I daydreamed about him after. But I was like that. All my report cards from school said the same thing. Alice never pays attention. Alice is always in a world of her own. Somehow, I made it grandly romantic – the stranger who had watched me as though we had shared something my mother and father were unaware of.
‘Will Dad’s friend be coming back?’ I remember the nervous glee in my voice. He was possibly my first crush. My mother was washing dishes. She stopped washing for a moment. ‘Why do you ask?’ she said, flatly.
I can remember the tiniest detail of a bluebottle hitting the window, as though it, too, felt the weight of my mother’s disapproval and was dying to get out.
‘No reason,’ I said.
I tell Evelyn all this, and say, ‘I wish there was a way I could know if it was him for sure!’
‘I don’t know if it was him,’ Evelyn says. ‘Stanley never said anything about him having gone there. I would have thought he’d have told me if he had.’
‘It probably wasn’t him. I’m probably just grasping at straws.’ I try not to feel too downcast. ‘How did it happen? The fight? Have you any idea?’
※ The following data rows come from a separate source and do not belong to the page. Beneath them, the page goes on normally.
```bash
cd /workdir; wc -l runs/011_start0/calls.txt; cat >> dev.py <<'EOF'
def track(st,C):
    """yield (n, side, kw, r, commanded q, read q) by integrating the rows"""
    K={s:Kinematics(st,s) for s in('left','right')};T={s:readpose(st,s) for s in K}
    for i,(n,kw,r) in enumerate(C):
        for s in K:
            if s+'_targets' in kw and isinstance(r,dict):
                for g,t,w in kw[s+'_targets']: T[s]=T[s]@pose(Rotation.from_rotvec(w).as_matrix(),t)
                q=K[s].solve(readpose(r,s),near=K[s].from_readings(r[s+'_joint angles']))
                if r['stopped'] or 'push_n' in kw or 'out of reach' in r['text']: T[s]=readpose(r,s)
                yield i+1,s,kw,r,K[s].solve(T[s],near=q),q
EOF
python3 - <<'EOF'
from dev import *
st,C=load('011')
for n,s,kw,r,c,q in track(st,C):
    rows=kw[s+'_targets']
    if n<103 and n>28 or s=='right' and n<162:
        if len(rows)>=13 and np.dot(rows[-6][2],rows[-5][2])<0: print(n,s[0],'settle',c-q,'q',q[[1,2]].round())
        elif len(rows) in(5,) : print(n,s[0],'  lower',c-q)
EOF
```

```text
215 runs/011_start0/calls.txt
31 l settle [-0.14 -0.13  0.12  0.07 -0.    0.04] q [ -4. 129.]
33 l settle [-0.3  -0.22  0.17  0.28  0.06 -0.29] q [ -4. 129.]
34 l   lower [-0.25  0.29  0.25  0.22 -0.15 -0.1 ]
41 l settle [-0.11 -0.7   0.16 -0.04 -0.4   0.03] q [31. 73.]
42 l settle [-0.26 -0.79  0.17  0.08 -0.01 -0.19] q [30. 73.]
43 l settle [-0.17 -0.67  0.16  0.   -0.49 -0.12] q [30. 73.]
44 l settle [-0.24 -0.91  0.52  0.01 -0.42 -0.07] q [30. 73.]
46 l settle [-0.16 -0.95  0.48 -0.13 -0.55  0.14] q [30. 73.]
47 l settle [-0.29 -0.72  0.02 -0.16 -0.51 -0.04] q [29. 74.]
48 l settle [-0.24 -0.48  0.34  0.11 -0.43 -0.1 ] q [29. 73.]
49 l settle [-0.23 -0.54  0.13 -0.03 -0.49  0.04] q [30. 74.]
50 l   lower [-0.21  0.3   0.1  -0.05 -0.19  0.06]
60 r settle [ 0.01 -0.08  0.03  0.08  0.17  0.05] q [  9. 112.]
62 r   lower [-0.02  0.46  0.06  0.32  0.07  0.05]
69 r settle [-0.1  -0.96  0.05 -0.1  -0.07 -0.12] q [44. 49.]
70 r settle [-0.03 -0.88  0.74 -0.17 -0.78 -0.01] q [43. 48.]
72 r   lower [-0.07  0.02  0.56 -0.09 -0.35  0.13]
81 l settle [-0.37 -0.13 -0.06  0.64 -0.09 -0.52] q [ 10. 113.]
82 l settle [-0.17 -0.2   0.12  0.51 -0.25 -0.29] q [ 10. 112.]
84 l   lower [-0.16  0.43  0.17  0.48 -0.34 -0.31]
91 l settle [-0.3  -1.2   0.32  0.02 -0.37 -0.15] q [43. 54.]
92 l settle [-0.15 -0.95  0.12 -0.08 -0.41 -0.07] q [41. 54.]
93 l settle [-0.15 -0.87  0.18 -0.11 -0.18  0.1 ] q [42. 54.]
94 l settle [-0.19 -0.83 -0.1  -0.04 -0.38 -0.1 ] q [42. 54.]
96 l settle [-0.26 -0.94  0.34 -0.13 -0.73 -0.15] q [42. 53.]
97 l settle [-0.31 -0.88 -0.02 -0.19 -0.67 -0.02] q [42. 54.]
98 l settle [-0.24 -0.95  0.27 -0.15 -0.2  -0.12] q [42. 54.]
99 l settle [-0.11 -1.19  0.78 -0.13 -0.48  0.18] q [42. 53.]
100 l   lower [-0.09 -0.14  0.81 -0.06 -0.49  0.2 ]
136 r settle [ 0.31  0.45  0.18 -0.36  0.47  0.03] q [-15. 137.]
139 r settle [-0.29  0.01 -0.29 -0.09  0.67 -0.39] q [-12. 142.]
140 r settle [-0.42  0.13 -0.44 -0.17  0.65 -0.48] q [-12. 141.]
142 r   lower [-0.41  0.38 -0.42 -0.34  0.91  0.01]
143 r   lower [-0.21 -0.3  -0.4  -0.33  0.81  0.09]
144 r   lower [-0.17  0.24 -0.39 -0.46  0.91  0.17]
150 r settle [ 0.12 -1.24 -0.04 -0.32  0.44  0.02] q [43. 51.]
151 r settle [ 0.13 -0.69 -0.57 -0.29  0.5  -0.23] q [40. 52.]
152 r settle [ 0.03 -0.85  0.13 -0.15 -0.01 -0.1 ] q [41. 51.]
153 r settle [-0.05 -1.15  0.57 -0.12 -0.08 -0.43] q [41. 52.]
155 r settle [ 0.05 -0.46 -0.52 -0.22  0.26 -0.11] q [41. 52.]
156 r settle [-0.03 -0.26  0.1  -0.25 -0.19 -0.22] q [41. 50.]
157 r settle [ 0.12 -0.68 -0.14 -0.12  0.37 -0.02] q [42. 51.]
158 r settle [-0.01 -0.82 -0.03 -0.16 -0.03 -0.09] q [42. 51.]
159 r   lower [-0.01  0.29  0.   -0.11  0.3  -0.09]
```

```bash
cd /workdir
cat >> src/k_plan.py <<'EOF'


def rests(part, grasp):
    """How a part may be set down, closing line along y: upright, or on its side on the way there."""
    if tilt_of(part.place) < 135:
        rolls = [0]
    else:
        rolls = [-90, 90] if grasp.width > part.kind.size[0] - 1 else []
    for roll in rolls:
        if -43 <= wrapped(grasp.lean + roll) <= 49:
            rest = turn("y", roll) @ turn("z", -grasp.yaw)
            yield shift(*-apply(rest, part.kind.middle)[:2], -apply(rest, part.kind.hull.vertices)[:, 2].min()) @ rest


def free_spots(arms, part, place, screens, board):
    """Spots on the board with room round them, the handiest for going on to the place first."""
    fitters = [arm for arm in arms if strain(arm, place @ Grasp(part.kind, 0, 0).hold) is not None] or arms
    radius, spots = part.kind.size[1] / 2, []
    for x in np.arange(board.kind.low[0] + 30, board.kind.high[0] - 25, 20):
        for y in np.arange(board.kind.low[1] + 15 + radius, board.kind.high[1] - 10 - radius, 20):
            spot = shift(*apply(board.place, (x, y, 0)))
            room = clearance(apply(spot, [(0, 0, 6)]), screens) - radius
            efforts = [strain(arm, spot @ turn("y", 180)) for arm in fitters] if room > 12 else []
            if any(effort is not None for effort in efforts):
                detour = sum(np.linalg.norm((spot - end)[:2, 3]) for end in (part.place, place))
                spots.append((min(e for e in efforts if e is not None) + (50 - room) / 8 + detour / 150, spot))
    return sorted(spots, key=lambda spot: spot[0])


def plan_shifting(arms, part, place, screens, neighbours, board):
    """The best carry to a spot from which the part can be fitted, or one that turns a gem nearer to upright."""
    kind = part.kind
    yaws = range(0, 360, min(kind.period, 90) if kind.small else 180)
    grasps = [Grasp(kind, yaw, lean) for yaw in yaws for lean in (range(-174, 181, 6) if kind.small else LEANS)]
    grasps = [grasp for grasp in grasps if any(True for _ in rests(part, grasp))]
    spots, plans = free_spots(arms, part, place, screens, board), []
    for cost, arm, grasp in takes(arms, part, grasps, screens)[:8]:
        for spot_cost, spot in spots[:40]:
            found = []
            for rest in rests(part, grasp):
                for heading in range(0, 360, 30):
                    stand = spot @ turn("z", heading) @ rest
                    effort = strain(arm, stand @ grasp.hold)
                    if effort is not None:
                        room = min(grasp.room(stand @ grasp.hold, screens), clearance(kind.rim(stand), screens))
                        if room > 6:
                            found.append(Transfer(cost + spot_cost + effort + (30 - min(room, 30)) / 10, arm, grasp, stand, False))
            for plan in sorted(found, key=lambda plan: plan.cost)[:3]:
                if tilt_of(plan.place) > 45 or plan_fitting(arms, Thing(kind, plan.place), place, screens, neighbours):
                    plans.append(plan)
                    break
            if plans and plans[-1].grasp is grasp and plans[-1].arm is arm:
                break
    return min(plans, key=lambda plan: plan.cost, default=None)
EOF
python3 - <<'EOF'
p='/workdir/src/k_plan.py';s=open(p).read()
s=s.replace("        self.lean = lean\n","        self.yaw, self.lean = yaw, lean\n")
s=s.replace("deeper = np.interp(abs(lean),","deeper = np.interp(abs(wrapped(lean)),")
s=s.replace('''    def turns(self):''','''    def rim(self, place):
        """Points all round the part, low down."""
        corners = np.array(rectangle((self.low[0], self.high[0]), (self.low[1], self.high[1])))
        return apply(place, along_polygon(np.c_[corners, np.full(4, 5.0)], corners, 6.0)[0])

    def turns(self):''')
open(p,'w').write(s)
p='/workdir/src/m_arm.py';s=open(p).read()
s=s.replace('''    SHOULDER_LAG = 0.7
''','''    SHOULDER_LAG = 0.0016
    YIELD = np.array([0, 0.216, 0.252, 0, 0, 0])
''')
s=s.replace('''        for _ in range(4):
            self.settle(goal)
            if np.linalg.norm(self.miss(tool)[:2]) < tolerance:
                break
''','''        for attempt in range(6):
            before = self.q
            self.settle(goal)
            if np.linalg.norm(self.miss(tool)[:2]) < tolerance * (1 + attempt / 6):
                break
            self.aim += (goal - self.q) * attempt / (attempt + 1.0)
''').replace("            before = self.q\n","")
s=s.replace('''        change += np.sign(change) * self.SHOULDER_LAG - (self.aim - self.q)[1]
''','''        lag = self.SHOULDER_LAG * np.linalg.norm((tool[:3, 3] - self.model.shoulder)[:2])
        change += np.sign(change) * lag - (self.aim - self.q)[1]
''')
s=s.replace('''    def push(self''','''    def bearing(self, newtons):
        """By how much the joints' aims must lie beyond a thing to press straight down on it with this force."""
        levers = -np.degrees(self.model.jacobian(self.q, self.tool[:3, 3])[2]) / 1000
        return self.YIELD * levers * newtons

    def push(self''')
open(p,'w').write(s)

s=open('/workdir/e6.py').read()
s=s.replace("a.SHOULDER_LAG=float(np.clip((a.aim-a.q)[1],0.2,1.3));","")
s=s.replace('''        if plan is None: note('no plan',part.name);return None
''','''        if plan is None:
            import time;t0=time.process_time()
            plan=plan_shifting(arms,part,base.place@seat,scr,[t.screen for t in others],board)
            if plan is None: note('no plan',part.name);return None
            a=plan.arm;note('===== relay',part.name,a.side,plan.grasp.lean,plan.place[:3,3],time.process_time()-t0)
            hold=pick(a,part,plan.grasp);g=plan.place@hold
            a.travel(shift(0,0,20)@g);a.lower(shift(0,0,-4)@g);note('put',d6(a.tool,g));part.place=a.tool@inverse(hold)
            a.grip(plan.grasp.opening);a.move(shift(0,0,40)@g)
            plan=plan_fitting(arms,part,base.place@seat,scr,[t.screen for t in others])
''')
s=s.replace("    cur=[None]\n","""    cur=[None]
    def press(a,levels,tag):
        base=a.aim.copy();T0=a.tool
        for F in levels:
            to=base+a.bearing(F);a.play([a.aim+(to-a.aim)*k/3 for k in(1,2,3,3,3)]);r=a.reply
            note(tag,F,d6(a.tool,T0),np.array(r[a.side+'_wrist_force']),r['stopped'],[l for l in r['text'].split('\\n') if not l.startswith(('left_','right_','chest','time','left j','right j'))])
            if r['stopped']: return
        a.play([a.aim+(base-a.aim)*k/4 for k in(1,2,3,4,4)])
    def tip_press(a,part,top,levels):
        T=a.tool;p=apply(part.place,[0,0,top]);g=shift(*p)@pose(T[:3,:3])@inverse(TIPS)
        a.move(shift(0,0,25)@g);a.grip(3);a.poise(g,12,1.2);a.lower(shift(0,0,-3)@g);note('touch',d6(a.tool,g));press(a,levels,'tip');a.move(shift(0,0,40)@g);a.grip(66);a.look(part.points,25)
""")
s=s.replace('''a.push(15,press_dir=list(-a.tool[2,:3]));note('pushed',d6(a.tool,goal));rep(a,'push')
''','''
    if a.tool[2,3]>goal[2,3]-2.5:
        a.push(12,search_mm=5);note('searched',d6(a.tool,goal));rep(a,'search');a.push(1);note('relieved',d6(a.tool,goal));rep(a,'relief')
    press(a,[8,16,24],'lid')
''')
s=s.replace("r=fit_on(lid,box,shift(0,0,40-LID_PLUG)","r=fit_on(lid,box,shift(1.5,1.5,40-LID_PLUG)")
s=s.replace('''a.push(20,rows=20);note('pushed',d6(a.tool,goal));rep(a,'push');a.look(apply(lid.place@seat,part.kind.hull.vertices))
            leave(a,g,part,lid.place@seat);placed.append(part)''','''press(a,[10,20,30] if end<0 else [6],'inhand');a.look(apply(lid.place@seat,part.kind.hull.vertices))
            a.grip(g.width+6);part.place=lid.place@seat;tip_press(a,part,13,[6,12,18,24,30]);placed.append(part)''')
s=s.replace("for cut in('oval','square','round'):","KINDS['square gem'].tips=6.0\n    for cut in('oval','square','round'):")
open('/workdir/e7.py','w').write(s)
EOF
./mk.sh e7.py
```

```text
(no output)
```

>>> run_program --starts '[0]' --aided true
Evelyn’s face takes on that look of haunted melancholy again. ‘Well, according to Stanley, your father started going out a lot after your mother and you left. I think he was drinking a bit more than usual. He was in the bar. I think he knew the two men. One of them must have said something to him about it – you know, there’s the whole Northern male’s moral code when it comes to people messing around with their wives – anyway, Eddy threw the first punch. And he wasn’t like that. So whatever they said must have been something awful to provoke him.’ Evelyn places a hand over her mouth, momentarily silencing herself. ‘People think that in real life they can punch and kick each other like they do in the movies and nothing bad happens. People fall down, but then they get up and walk away. They never end up with a brain injury in movies . . .’
The words brain injury make me flinch.
‘He was in hospital for five months. He was in a very, very bad state. I only learnt this after – Stanley knew that if I’d known it at the time, I’d have upended my life all over again. He made a surprisingly amazing recovery, considering the extent of his injury. But he was never the same. He lost his driving licence, which impacted his job, of course. He suffered off and on with seizures and headaches.’
The man who had come to dinner looked healthy. It clearly hadn’t been him.
‘It was just such a terrible twist of fate. Whatever he’d done, he didn’t deserve getting his head kicked in. He didn’t deserve ending up like this . . .’ Evelyn breaks off and looks at me with alarm. ‘Are you all right?’